Leddegard reached for her elbow and gave it a little shake. “Hold it, Fee,” he told her gruffly. “This guy has been known to do flips. Let’s see. Sit down.”

“Blah. You are scared. You’ve got a reputation.” She jerked her arm loose and took two quick steps to the edge of Wolfe’s desk. Her voice rose a little. “I don’t like the atmosphere here. You’re too fat to look at. Orchids, for God’s sake!” Her hand darted to the bowl of Miltonias, and with a flip of the wrist she sent it skidding along the slick surface and off to the floor.

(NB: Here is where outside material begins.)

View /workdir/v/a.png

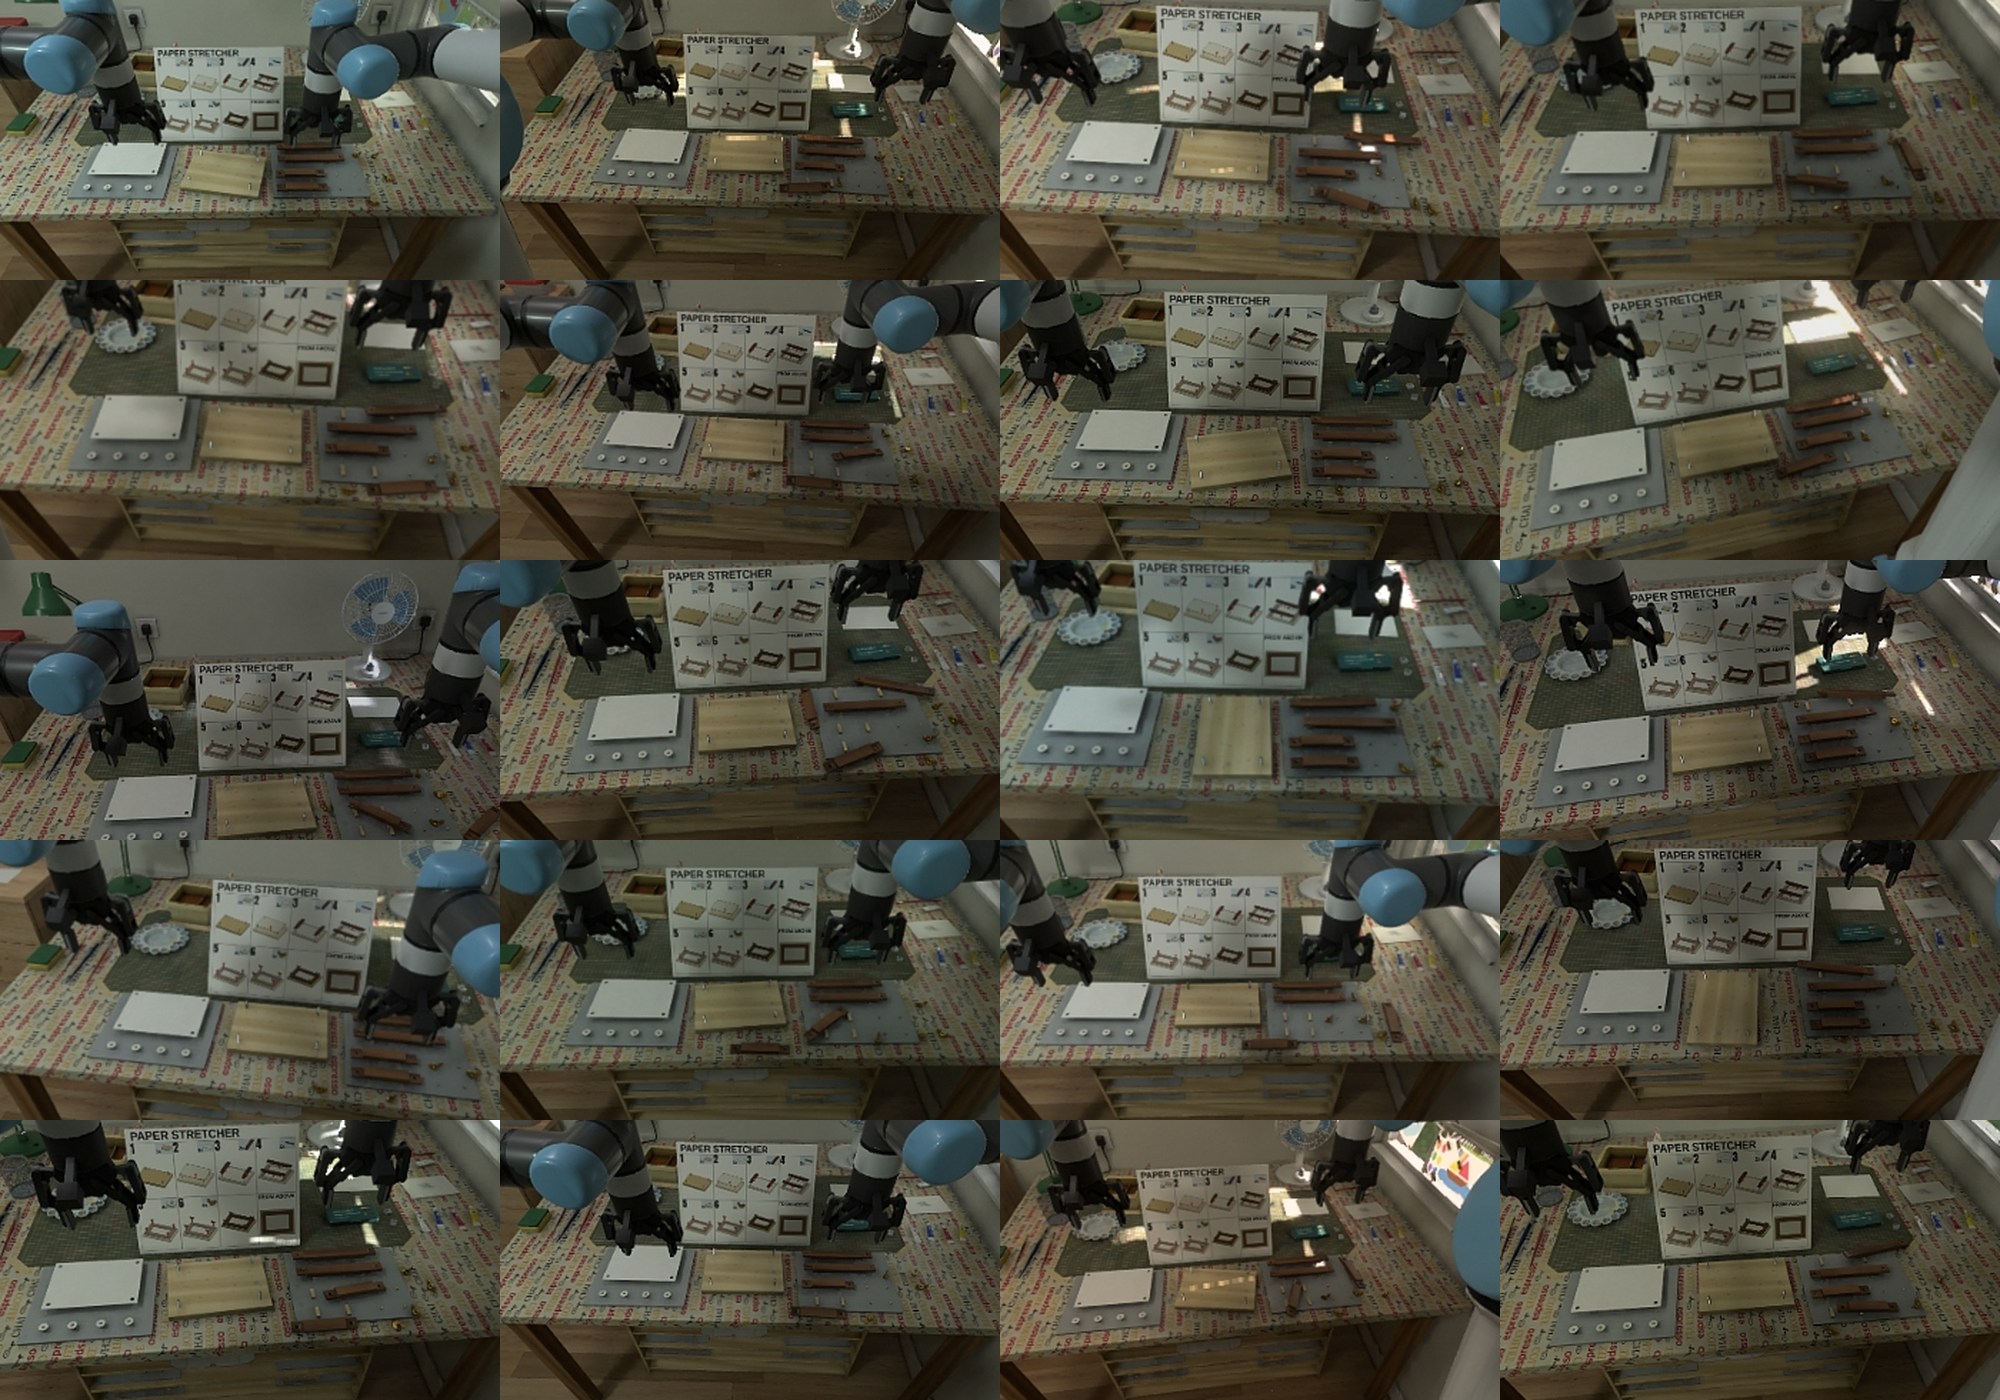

There was some commotion. Mrs. Rackell jerked her feet back, away from the tumbling bowl. Carol Berk said something. Leddegard left his chair and started for Fifi, but she whirled away to Henry Jameson Heath, pressed her palms to his cheeks, and bent to him. She implored him, “Hank, I love you! Do you love me? Take me somewhere and buy me a drink.”

Delia Devlin sprang up, hauled off, and smacked Fifi on the side of the head. It was not merely a tap, and Fifi, off balance, nearly toppled. Heath came upright and was between them. Delia stood, glaring and panting. They held the tableau long enough for a take, then Fifi broke it up by addressing Delia past Heath’s shoulder.

“That won’t help any, Del. Can he help it when he’s with you if he wishes it was me? Can I help it? This only makes it worse. If he’ll buy a new suit and quit bailing out Commies and stay out of jail, I may make him happy.” She touched Heath’s cheek with her fingertips. “Say when, Hank.” She swerved around him to the desk and told Wolfe, “Look, you buy me a drink.”